AUSTIN -- A day before the 85th Texas Legislature gavels into session, Lt. Gov. Dan Patrick announced his intent to run for a second term.

"Today, I'm announcing I'm running for lieutenant governor in 2018," said Patrick to a crowded room full of reporters and photographers at the Republican Party of Texas Monday morning.

Patrick, 65, said his campaign will also announce that he has $13.6 million on hand.

"We have more money - to my knowledge - than any other lieutenant governor in the history of Texas," added Patrick. "I think it shows we have strong support."

Finally, Patrick endorsed Gov. Greg Abbott for re-election, although Abbott has yet to announce his intentions.

Why would Patrick announce now? He said he wanted to stop rumors that he might challenge Abbott or U.S. Sen. Ted Cruz.

An early announcement also means Patrick would get a jump on fundraising and leave no doubt about his political future to any potential challengers.

He said he did not know whether he might draw any primary challengers.

Patrick is popular among conservatives. Sixty-three percent of registered voters who identify as Republicans approve of the job he's doing, according to an October 2016 poll commissioned by WFAA.

As a state senator in 2014, Patrick defeated then-Agriculture Commissioner Todd Staples, then-Land Commissioner Jerry Patterson and incumbent Lt. Gov. David Dewhurst during a bitter primary battle.

Ever since, Patrick has become one of the most outspoken conservative voices in the state.

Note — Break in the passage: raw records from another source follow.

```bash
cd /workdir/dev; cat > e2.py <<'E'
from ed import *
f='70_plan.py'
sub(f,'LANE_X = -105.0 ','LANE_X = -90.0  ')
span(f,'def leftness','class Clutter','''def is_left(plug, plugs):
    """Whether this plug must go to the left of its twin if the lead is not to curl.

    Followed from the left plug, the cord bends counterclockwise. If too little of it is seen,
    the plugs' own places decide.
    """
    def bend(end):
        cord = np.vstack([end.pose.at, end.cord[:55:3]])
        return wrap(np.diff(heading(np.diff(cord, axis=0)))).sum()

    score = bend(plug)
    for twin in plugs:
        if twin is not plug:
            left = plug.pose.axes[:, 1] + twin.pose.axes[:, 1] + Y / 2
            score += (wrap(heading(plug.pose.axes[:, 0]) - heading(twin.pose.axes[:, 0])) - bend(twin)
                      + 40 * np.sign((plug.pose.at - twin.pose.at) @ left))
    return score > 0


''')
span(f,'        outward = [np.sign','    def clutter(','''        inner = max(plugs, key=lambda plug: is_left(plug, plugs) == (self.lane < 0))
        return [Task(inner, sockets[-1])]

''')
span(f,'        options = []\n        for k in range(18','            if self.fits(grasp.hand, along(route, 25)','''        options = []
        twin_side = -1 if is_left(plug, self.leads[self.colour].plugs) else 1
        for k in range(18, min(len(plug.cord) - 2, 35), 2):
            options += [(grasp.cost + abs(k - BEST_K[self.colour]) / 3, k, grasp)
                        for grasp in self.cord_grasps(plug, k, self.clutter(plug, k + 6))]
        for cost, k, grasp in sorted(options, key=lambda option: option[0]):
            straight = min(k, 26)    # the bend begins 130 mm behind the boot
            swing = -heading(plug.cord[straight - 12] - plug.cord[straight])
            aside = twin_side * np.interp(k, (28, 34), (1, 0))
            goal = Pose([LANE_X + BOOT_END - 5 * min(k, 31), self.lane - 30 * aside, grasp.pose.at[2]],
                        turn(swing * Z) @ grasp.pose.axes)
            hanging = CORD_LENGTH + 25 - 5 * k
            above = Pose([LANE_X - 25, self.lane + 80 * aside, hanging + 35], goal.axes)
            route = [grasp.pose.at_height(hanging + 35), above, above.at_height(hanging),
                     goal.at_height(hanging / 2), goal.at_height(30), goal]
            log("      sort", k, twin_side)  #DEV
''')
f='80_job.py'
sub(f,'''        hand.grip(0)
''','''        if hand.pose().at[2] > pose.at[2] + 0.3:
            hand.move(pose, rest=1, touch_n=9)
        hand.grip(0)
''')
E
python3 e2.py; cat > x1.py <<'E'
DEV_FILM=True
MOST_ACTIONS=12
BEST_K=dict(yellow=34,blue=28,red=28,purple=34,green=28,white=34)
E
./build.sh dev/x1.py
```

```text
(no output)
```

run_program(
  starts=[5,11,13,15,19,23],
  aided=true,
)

Among his current political issues is the Texas Privacy Act - also known as the bathroom bill. Despite opposition from 1,100 of the state's largest companies, Patrick supports Senate Bill 6 which requires people to use public restrooms that correspond with their biological sex.

Patrick originally supported U.S. Sen. Ted Cruz's presidential campaign. After Cruz conceded the nomination to Donald Trump, Patrick then chaired Trump's campaign in Texas.

Patrick is the first top state official to officially announce his re-election.